Günther Guder (66) begann seine Karriere 1978 als Prokurist bei der Brau-Ring Kooperation. Es folgten verschiedene Führungspositionen in Öffentlichkeitsarbeit und Marketing beim Einbecker Brauhaus, der Licher Privatbrauerei und bei Dinckelacker.

1996 wurde der Diplombetriebswirt Geschäftsführer und Vorstandsmitglied des Vereins Pro Mehrweg, gleichzeitig trat er als Hauptgeschäftsführer beim Bundesverband des Deutschen Getränkefachgroßhandels an.

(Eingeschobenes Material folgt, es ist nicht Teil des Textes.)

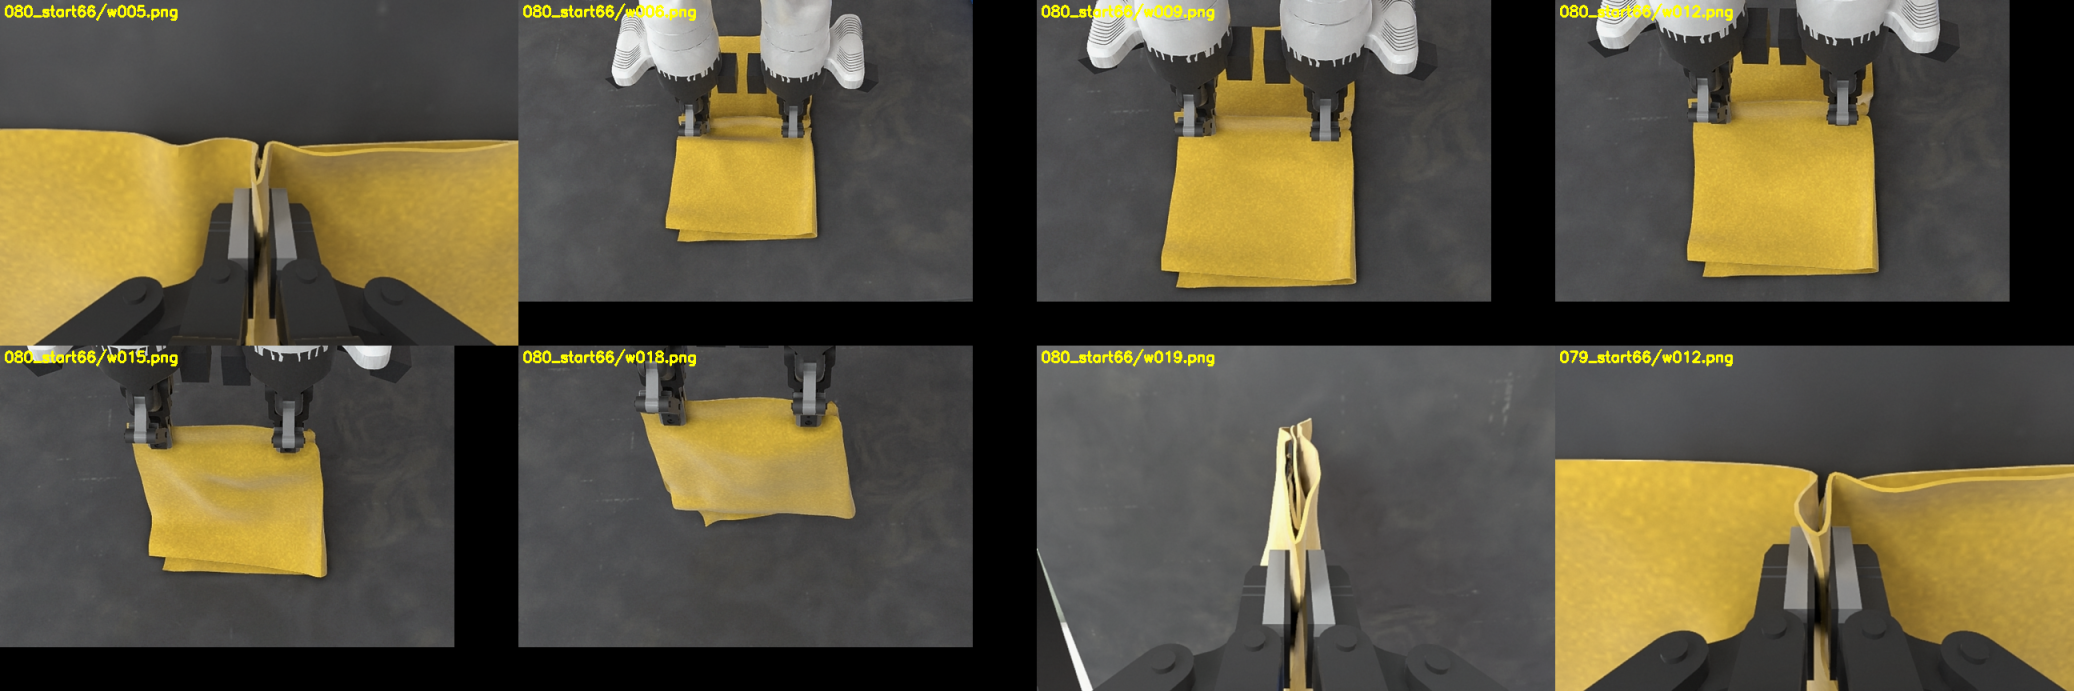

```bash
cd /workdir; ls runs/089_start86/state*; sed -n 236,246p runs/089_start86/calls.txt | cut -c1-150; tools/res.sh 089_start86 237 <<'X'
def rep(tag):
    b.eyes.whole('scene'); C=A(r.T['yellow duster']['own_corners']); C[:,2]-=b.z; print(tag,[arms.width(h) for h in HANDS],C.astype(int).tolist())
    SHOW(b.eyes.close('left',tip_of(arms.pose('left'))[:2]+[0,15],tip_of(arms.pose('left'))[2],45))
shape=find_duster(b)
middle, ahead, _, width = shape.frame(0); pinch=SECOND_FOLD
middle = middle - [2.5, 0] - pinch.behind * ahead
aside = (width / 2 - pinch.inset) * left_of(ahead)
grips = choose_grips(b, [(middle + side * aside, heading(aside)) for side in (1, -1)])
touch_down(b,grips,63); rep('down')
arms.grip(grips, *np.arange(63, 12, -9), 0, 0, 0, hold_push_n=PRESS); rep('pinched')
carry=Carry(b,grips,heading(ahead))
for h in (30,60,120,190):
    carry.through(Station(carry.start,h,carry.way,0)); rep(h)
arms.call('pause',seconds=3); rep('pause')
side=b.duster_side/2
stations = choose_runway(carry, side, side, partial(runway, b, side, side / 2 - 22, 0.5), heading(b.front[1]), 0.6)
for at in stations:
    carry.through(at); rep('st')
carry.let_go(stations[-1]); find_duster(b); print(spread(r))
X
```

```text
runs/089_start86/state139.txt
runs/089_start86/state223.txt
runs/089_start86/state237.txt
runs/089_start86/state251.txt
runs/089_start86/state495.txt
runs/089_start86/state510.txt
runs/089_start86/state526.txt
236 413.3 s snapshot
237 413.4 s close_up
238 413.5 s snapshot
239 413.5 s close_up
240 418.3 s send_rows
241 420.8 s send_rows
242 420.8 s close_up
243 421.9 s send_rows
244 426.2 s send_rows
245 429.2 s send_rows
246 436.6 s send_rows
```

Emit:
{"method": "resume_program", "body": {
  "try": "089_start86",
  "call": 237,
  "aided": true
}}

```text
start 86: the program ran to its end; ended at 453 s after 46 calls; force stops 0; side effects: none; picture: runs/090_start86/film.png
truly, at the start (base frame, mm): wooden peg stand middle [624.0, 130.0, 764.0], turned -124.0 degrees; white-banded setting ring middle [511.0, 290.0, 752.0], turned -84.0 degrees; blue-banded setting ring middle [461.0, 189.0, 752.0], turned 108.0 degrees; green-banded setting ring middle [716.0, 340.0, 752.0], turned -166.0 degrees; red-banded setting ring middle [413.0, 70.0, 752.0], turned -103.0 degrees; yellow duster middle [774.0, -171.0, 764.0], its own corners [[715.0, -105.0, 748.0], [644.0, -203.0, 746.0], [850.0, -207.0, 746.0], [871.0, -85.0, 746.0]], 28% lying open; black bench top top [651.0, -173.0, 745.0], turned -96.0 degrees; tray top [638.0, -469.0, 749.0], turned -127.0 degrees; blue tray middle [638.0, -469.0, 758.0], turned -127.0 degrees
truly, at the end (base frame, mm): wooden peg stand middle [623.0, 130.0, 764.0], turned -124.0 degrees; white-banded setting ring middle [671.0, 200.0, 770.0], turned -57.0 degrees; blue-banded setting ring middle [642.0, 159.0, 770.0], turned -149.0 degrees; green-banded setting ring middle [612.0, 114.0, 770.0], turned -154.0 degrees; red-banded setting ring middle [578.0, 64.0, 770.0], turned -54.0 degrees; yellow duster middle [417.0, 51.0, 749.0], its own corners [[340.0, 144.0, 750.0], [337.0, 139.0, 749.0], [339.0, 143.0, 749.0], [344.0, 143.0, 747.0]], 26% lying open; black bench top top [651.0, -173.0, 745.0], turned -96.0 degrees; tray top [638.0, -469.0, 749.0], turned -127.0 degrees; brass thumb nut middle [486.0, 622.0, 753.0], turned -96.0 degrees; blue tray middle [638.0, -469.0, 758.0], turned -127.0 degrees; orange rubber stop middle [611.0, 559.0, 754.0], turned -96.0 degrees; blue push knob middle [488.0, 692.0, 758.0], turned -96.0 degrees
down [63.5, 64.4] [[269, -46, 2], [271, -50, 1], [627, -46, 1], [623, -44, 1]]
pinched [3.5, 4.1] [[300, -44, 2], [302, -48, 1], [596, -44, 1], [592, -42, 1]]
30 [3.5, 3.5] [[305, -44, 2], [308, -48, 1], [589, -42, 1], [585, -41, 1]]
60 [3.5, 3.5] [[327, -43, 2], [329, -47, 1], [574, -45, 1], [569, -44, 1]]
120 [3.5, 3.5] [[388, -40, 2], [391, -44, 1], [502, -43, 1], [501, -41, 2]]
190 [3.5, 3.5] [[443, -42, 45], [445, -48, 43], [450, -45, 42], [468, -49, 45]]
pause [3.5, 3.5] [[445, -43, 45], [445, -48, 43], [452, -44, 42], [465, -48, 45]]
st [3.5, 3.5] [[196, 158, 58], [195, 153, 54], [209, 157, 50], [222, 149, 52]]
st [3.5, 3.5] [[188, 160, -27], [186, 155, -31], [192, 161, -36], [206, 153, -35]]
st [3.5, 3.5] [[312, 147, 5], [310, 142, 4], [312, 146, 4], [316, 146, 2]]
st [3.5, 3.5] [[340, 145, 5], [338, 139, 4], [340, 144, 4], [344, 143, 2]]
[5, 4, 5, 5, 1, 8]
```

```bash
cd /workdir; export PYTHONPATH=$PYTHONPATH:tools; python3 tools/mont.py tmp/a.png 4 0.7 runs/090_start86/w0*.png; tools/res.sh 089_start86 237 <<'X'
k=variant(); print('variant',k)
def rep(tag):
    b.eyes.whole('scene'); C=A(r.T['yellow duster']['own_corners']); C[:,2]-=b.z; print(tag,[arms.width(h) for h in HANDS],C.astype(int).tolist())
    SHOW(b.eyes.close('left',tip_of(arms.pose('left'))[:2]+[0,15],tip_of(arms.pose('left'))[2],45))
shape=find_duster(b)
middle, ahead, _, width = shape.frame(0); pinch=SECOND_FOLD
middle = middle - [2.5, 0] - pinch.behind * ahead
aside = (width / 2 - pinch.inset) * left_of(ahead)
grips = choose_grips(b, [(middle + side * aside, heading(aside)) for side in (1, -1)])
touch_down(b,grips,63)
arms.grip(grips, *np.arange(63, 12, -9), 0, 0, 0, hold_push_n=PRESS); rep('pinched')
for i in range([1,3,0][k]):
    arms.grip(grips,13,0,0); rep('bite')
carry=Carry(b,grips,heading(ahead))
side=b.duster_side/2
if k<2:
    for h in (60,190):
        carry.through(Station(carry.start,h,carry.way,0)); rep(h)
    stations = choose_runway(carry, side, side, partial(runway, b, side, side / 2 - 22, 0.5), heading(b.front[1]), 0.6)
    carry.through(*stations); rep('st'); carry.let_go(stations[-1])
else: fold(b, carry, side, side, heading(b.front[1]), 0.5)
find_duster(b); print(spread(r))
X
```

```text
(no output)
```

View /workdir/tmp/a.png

Mit dem Abschluss der Neustrukturierung und Zentralisierung des Bundesverbands wurde er 2004 dessen alleiniger geschäftsführender Vorstand. Im selben Jahr übernahm er auch als Vizepräsident Verantwortung beim Cegrobb, dem Zusammenschluss der Verbände des GFGHs auf europäischer Ebene. Seit 2011 steht er diesem als Präsident vor.

Dirk Reinsberg (49) startete seine berufliche Laufbahn nach dem Studium der Rechtswissenschaften als Vertriebsjurist beim Brauhaus Jever. Im Zuge des Verkaufs an die Radeberger Gruppe wechselte er 2011 nach Frankfurt und übernahm die Position des Geschäftsführers der RG Service- und Verwaltungsgesellschaft. Seit 2013 leitete er den Vertriebssupport Gastronomie des Konzerns.

2017 begann Reinsberg als Justiziar beim GFGH-Bundesverband, 2018 wurde er dessen Geschäftsführer. Im Schulterschluss mit Günther Guder bereitet er sich seitdem auf die Arbeit an der Spitze des Verbands vor, dessen Führung er 2019 übernehmen wird.